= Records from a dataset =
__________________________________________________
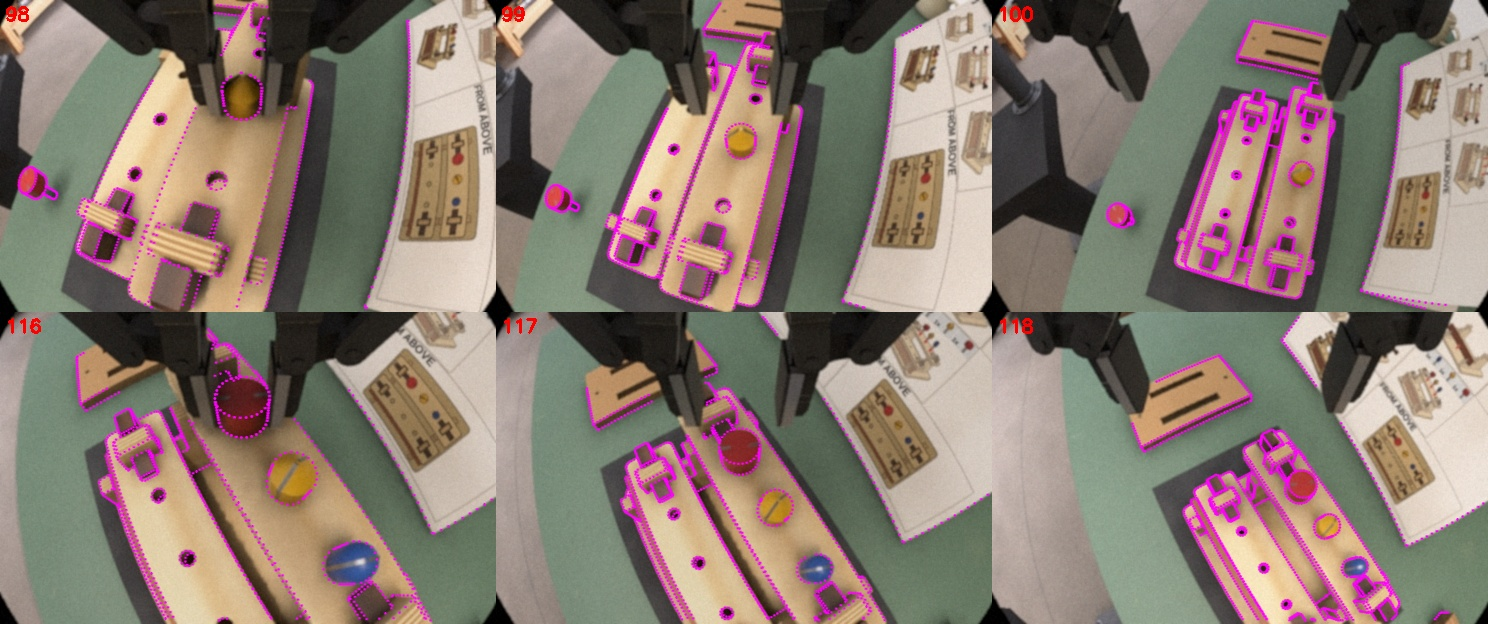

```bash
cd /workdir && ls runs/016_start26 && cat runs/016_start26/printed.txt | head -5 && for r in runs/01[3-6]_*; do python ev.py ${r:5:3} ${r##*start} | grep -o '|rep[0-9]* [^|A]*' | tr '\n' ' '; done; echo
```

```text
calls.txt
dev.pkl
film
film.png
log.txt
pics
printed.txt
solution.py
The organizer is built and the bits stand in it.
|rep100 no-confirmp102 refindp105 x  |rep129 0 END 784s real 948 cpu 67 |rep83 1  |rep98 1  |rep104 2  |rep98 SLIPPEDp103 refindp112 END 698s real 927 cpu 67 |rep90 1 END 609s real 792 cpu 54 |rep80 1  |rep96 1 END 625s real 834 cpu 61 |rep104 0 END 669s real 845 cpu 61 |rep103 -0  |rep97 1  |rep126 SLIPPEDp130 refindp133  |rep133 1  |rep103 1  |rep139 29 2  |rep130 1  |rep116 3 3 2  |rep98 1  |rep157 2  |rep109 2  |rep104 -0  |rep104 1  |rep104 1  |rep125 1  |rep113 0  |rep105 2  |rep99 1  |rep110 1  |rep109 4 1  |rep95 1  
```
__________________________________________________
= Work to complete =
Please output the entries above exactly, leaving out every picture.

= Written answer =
```bash
cd /workdir && ls runs/016_start26 && cat runs/016_start26/printed.txt | head -5 && for r in runs/01[3-6]_*; do python ev.py ${r:5:3} ${r##*start} | grep -o '|rep[0-9]* [^|A]*' | tr '\n' ' '; done; echo
```

```text
calls.txt
dev.pkl
film
film.png
log.txt
pics
printed.txt
solution.py
The organizer is built and the bits stand in it.
|rep100 no-confirmp102 refindp105 x  |rep129 0 END 784s real 948 cpu 67 |rep83 1  |rep98 1  |rep104 2  |rep98 SLIPPEDp103 refindp112 END 698s real 927 cpu 67 |rep90 1 END 609s real 792 cpu 54 |rep80 1  |rep96 1 END 625s real 834 cpu 61 |rep104 0 END 669s real 845 cpu 61 |rep103 -0  |rep97 1  |rep126 SLIPPEDp130 refindp133  |rep133 1  |rep103 1  |rep139 29 2  |rep130 1  |rep116 3 3 2  |rep98 1  |rep157 2  |rep109 2  |rep104 -0  |rep104 1  |rep104 1  |rep125 1  |rep113 0  |rep105 2  |rep99 1  |rep110 1  |rep109 4 1  |rep95 1  
```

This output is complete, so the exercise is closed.